Many of the cold-blooded fiscal decisions Catholic universities are making have been justified by appealing to fears about the upcoming demographic drop—projected declines in the number of college-age students by 2026. According to the Pew Research Center and the Postsecondary National Policy Institute (PNPI), these demographic predictions do not account for the fact that since 2000 the fastest growing population in four-year colleges and universities are Asian American students (81% growth), followed closely by Latinx students (70%), Native Hawaiians and Pacific Islanders (61%), then African American students (albeit a much slower rate of 20%). In that same twenty-year period, the white population in the US has remained stagnant, only growing by 1%. In other words, the so-called demographic drop facing colleges and universities is a white people problem. If these universities had started transforming their campus cultures ten years ago to become more welcoming to people of color, had directed their resources accordingly to make sure they not only attracted but also retained these diverse student populations, we would not be talking about a demographic drop.

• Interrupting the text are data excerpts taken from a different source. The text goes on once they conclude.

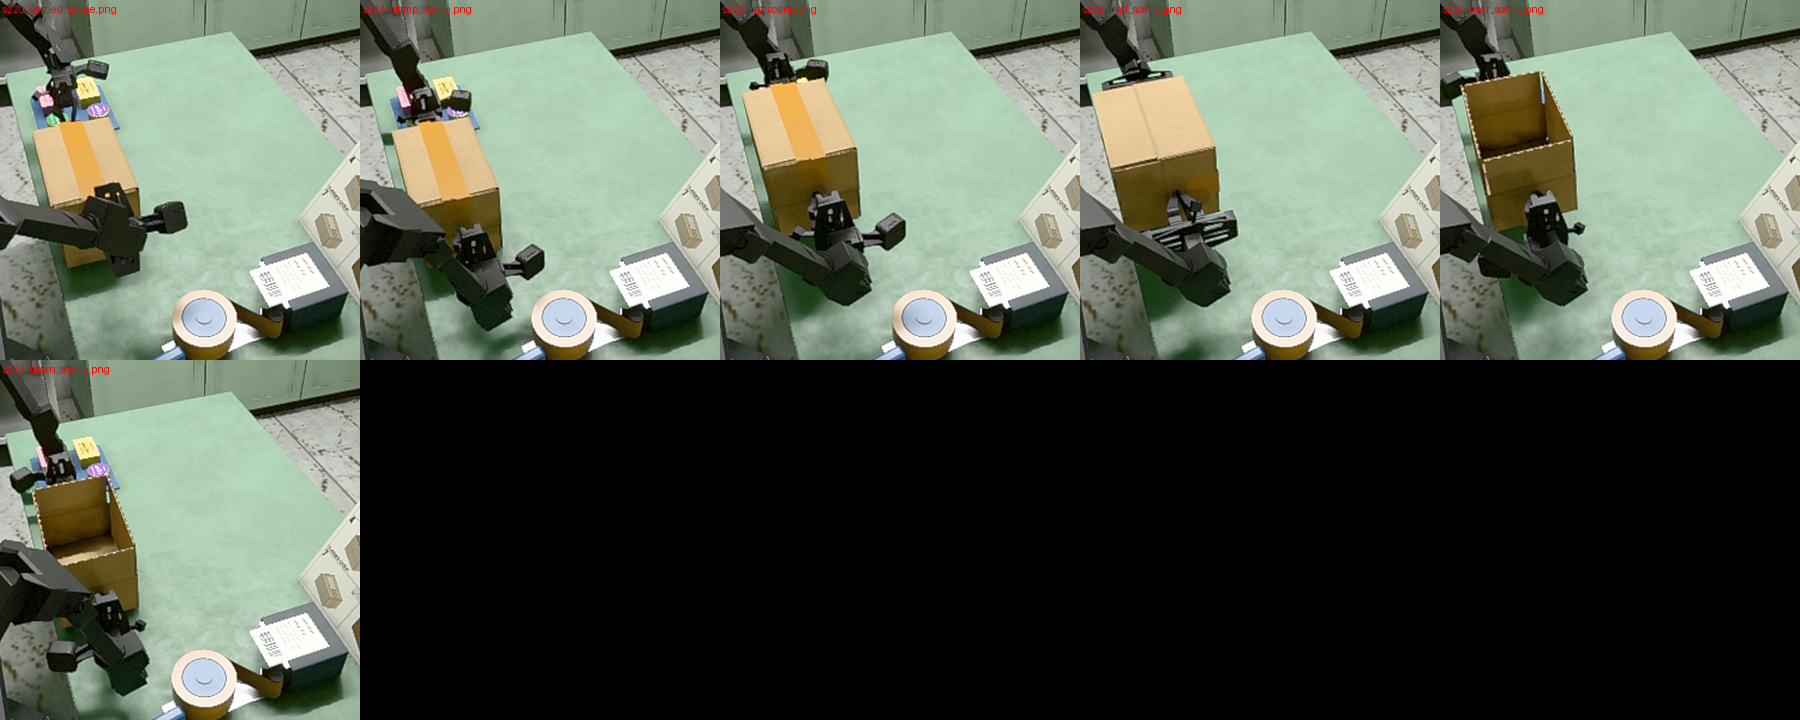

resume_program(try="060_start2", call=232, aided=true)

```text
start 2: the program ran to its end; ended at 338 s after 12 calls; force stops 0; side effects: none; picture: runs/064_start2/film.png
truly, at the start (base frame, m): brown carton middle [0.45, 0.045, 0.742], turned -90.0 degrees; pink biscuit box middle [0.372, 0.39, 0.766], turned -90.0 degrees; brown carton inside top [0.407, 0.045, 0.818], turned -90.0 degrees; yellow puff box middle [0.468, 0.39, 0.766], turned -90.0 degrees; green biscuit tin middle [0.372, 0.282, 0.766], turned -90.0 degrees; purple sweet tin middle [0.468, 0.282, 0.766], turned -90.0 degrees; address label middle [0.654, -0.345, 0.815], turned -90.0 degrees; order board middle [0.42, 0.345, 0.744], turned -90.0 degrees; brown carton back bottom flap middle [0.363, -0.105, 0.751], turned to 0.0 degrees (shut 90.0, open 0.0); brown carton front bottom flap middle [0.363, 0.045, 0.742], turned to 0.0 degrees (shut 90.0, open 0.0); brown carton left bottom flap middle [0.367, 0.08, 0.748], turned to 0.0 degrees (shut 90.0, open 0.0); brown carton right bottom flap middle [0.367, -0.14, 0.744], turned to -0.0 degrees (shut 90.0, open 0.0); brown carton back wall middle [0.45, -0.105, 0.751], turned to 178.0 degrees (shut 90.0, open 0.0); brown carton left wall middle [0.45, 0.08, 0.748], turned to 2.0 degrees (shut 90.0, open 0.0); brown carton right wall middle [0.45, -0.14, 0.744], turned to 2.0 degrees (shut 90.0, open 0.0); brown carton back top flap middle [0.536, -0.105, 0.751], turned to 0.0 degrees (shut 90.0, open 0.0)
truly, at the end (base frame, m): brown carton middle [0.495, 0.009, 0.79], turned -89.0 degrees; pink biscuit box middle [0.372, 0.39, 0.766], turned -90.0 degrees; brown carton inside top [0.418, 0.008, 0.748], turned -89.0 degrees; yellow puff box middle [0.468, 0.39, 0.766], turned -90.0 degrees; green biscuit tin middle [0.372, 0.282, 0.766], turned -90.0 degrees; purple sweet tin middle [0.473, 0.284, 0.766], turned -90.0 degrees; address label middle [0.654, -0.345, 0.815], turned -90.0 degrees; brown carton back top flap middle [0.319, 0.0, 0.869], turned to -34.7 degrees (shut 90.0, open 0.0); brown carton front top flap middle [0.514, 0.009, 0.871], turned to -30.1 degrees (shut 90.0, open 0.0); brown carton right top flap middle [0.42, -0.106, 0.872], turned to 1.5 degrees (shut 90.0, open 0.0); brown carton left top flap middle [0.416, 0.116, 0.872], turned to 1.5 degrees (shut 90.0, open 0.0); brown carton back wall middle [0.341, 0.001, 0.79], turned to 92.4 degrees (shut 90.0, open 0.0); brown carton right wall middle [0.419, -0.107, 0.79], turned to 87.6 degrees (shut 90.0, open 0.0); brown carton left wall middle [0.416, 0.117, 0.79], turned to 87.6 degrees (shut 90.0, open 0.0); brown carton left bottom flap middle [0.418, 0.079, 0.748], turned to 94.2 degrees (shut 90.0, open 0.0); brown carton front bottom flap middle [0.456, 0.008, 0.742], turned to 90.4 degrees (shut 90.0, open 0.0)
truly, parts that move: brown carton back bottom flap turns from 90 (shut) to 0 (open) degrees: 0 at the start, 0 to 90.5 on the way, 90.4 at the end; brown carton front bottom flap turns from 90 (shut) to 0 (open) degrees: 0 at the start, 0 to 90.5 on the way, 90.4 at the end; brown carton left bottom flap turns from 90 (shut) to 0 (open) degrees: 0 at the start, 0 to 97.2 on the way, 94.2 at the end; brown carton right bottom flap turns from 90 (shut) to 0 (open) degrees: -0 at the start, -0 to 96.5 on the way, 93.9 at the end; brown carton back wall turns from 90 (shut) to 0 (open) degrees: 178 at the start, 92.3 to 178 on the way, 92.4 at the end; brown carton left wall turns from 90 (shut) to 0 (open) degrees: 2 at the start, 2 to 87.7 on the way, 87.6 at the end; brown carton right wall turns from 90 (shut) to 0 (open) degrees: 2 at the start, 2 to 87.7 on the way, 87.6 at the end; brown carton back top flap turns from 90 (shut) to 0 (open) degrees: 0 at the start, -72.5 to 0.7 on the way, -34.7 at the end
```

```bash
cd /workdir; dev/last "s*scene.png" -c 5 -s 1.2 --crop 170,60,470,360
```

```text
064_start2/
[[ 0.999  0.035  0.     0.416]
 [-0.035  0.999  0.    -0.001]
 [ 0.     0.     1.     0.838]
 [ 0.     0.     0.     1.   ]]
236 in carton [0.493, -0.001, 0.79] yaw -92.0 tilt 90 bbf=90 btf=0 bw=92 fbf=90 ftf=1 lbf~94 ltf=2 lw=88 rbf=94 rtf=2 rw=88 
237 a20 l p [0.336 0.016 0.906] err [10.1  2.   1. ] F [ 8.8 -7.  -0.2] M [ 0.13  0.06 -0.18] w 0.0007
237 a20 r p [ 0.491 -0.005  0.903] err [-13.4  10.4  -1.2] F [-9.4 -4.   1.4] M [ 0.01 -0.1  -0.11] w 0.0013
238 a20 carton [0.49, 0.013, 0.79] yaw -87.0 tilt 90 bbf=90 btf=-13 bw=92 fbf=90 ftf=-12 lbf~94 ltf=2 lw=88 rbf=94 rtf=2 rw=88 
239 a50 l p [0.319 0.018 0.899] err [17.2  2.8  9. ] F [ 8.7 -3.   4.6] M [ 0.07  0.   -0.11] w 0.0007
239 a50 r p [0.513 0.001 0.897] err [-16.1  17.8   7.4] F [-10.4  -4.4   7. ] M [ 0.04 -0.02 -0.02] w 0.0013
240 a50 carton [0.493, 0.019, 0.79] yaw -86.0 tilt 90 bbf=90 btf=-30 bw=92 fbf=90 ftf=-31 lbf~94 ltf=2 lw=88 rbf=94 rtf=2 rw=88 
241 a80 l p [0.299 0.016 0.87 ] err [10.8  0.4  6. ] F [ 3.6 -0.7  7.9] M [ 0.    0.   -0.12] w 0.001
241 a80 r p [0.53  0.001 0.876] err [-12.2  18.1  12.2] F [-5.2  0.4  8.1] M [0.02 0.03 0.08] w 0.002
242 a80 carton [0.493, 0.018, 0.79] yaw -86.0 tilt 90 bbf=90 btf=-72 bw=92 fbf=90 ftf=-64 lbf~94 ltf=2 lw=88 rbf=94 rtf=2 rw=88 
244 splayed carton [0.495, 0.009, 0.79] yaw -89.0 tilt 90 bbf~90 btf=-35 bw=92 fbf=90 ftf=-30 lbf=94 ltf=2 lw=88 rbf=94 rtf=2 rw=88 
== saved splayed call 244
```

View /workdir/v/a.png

In 2009, I was sent by the Dean of the College of Arts & Sciences to represent SLU at a conference sponsored by The Lilly Fellows Program in Humanities and the Arts on how to recruit and retain ethnic minority student populations. Upon my return, I submitted a report containing demographic data, detailed studies of peer and aspirational universities (like our sister Jesuit school Loyola-Marymount) that had implemented successful programs to diversify their student body and included a proposal for targeting and recruiting Latinx students. The Dean forwarded my proposal to the provost, and I never heard back. We have had a high turnover rate in that position, so I would revisit the proposal with each successive Provost. In fact, I have already informed the new Provost now that he has successfully created a stand-alone department of African American Studies that a Latinx Studies Program is next. As a Catholic university SLU only has a 5% Latinx student population even though 40% of US Catholics are Latinx. In 2019, 21.7% of U.S. undergraduate college students were Latino, the second largest ethnic group enrolled at the undergraduate level.
As the university continues to put into practice its Jesuit commitment to social justice and inclusion, Catholic Social Teaching and economic realities overlap. Admittedly, racial minority student populations might not have the same resources as the traditional pool of white college-age students, yet universities have poured vast resources into recruiting First-Gen students in their attempt to minimize the demographic drop. I just want to make sure that when we talk about First-Gen it is not coded language for white first-generation students. The nation is facing a demographic shift. According to the Brookings Institution, by 2046 the US will no longer be a “majority white” nation. By addressing issues of diversity, equity, and inclusion now, Catholic universities not only live their social justice commitments, but they can also address the long demographic drop, which as demonstrated above, is really a white demographic drop.